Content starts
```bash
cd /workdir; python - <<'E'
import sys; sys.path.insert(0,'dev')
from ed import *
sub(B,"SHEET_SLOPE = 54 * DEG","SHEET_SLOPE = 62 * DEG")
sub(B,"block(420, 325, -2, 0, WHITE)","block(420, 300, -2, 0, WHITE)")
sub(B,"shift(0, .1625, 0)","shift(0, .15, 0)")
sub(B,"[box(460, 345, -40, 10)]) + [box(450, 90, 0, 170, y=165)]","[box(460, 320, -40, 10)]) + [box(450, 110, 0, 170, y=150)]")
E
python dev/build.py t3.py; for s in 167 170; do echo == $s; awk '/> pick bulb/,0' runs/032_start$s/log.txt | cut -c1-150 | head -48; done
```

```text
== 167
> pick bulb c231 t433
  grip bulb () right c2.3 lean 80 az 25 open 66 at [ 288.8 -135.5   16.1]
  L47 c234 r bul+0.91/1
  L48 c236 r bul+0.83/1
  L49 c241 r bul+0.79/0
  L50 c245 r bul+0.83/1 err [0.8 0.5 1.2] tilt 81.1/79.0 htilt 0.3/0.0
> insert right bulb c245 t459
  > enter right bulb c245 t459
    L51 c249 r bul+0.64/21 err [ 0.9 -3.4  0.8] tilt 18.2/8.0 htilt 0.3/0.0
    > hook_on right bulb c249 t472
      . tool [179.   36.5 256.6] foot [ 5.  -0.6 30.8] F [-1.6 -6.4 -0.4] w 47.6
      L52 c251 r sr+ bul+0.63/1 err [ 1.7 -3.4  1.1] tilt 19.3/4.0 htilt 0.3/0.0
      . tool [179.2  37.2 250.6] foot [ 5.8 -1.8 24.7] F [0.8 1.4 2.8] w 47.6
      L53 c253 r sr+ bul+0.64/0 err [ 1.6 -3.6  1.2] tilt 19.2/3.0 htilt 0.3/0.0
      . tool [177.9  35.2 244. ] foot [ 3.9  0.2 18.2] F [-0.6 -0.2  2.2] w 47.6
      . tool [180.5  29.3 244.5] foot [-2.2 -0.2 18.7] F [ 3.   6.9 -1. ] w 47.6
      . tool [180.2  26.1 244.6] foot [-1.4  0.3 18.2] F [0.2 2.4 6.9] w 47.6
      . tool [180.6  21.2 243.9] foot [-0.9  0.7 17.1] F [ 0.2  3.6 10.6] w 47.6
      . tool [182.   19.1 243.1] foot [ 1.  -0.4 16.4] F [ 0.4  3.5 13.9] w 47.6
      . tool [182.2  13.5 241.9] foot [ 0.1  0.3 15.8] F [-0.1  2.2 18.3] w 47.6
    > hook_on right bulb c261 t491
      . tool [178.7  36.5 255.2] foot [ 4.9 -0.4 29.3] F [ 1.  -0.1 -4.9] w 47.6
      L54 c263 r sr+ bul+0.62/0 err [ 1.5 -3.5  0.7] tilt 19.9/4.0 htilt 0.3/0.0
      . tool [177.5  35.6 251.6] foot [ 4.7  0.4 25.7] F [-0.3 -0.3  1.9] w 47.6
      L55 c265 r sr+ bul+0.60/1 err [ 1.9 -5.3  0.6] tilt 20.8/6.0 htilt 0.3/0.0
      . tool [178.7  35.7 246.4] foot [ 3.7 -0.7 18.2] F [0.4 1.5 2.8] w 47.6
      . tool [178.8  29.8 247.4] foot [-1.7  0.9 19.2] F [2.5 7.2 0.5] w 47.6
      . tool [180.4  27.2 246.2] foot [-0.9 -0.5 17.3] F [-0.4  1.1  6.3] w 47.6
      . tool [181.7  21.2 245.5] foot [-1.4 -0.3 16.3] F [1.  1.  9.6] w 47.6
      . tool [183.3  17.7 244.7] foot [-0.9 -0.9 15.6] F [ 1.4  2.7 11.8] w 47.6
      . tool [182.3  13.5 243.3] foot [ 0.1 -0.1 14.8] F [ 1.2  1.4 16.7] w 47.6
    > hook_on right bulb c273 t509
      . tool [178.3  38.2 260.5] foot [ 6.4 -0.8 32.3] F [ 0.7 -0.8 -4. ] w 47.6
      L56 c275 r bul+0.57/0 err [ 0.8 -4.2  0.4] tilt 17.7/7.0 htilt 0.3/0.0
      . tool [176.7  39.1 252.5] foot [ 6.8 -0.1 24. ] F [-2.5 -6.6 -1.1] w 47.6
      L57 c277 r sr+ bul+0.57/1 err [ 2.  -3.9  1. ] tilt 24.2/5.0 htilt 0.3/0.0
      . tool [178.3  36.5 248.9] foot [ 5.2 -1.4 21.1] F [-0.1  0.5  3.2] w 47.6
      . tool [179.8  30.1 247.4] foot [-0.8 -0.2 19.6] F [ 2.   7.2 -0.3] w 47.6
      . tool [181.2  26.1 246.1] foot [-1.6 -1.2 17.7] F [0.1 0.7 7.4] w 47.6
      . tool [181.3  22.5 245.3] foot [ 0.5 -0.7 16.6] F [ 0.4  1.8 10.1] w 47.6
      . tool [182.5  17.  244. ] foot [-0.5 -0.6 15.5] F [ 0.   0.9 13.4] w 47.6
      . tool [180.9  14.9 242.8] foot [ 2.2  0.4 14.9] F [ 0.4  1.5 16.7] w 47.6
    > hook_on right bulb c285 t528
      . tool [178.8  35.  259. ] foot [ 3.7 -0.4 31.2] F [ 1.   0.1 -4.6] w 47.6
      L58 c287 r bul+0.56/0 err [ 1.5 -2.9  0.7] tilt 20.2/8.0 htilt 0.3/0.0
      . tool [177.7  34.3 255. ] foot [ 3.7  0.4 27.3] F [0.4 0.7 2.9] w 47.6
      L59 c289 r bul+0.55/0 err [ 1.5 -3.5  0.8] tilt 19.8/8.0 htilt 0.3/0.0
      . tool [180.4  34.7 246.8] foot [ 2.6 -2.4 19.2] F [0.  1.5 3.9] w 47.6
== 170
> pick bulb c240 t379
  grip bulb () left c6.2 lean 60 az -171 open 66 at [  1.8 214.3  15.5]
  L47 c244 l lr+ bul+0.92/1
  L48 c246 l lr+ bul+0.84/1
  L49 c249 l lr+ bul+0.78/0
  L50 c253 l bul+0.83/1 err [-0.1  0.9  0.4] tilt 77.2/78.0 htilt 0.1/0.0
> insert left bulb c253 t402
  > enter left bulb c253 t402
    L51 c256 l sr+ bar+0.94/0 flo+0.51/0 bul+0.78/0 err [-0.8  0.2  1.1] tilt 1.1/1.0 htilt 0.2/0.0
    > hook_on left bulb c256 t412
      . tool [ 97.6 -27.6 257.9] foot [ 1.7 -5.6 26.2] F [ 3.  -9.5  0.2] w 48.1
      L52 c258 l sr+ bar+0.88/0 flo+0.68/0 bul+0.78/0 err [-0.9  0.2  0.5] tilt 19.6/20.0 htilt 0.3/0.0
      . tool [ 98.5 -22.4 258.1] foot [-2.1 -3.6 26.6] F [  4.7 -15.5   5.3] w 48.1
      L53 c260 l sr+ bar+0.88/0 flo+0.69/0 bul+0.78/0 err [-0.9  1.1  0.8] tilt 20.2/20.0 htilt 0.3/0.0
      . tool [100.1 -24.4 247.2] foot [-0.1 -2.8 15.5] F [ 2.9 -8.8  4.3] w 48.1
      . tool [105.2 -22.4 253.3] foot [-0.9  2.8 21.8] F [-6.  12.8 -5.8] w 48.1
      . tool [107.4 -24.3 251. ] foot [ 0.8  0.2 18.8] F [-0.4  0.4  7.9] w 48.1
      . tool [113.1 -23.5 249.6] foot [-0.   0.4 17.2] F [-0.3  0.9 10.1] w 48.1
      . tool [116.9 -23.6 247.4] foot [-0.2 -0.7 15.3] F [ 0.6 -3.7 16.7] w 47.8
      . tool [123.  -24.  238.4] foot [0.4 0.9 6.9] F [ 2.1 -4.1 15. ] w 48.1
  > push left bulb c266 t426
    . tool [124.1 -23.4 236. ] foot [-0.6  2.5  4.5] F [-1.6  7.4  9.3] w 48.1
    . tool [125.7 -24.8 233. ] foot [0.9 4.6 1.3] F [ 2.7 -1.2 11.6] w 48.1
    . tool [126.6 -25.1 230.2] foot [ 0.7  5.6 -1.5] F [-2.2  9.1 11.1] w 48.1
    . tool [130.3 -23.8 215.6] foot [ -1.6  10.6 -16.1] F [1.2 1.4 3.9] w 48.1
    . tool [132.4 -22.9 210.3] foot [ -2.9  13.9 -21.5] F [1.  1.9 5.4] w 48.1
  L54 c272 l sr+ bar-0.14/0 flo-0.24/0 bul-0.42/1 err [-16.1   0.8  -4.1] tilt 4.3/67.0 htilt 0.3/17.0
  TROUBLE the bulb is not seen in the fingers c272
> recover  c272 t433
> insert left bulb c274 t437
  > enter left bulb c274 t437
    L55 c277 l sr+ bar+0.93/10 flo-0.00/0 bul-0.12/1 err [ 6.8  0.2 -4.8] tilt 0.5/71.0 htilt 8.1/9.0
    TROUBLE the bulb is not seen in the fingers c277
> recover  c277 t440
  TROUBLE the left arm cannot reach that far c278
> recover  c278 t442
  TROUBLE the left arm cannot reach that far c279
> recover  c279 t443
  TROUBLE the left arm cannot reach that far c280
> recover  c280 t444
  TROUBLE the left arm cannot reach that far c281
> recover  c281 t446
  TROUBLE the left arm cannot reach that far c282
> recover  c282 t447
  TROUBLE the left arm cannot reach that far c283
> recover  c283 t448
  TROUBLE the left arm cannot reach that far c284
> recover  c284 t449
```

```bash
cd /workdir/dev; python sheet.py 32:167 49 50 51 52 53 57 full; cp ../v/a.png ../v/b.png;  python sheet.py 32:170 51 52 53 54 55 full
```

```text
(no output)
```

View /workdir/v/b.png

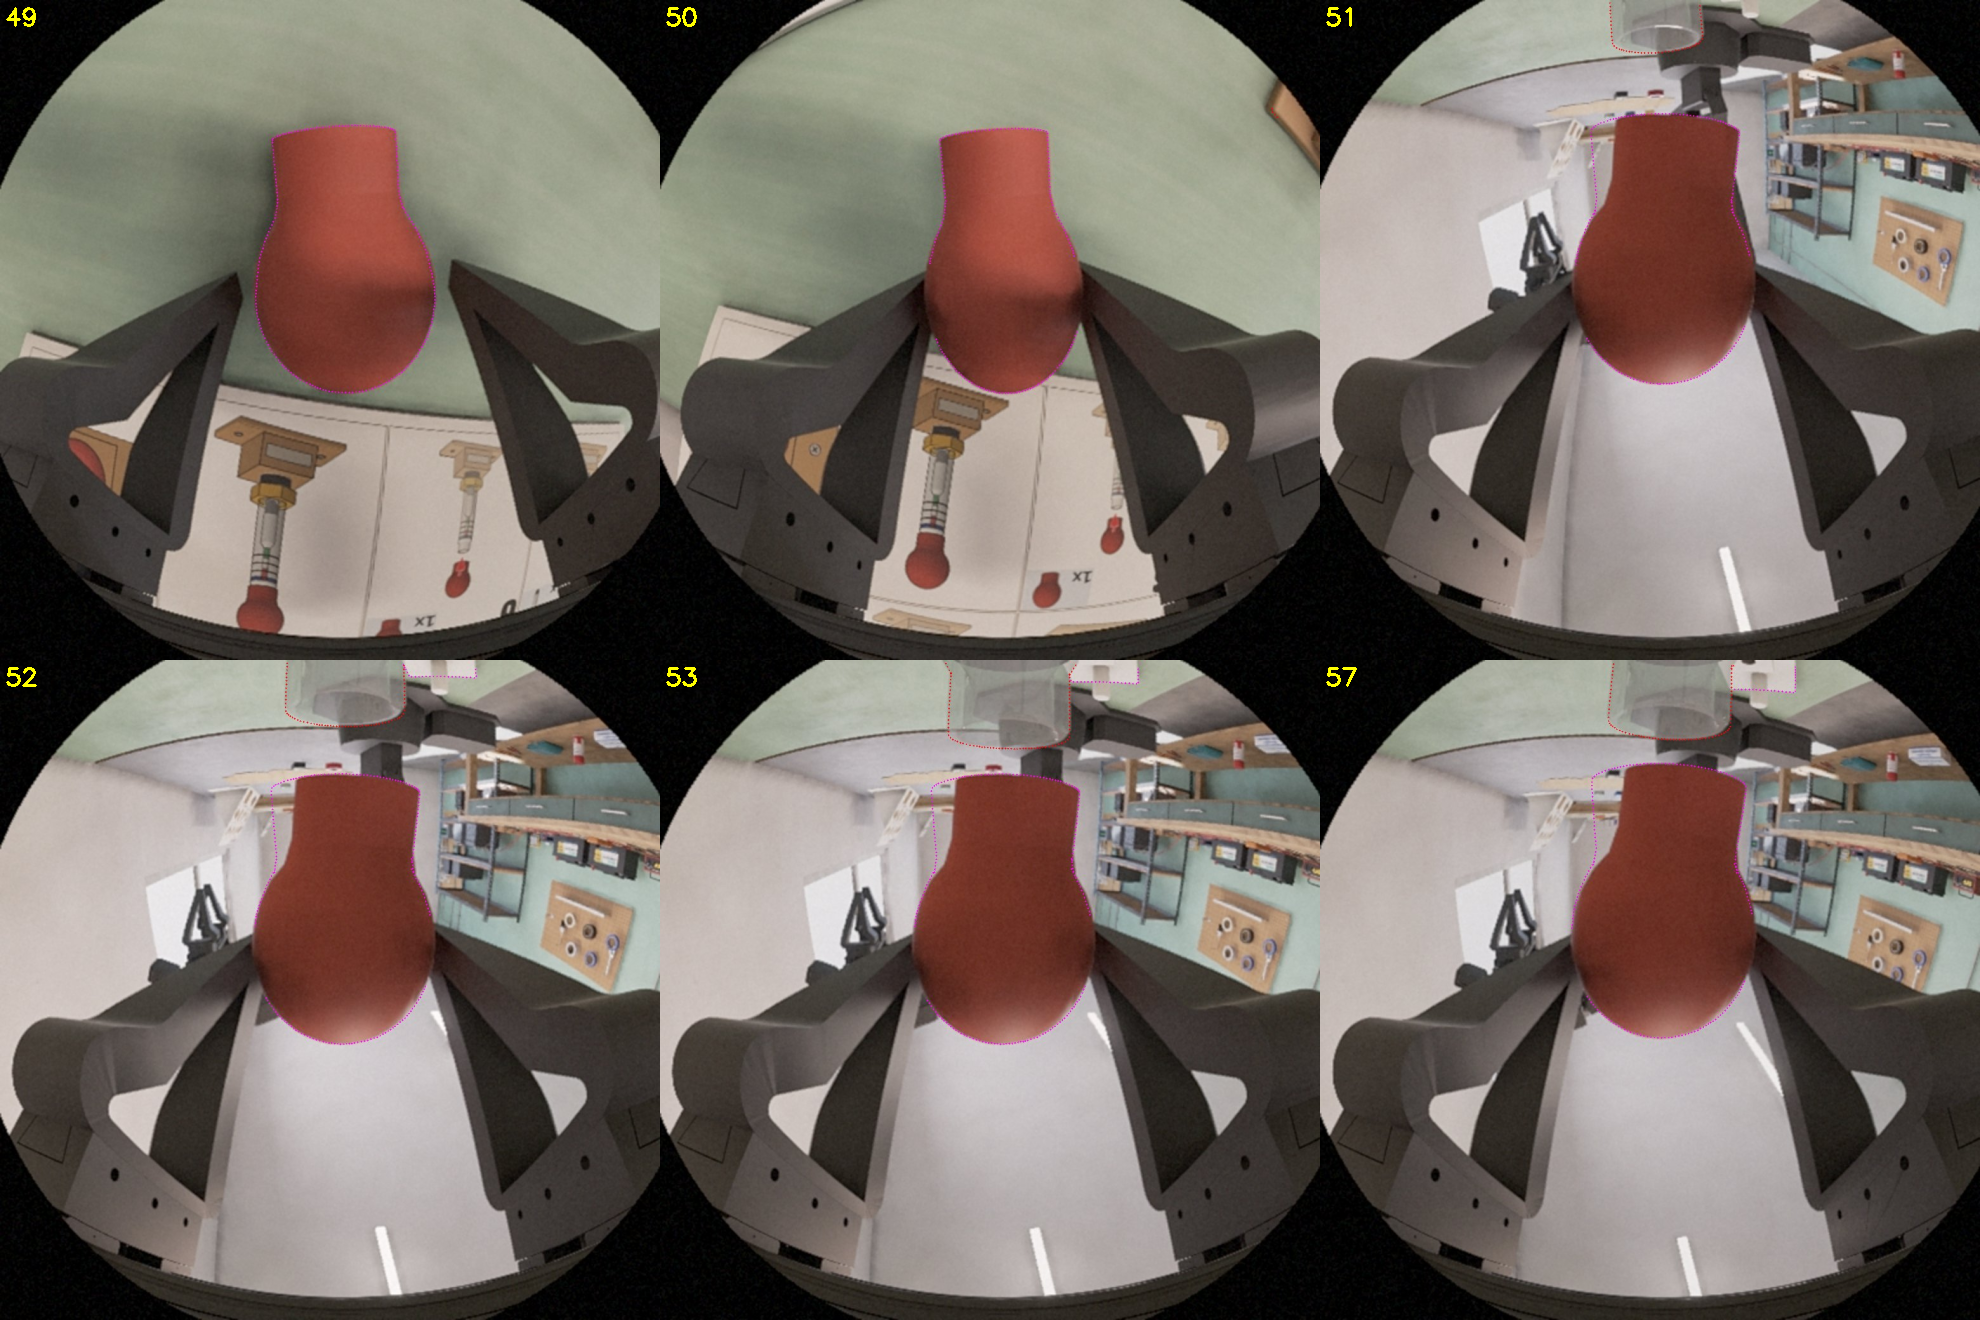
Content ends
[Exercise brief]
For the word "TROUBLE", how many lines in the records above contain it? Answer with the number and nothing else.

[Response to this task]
9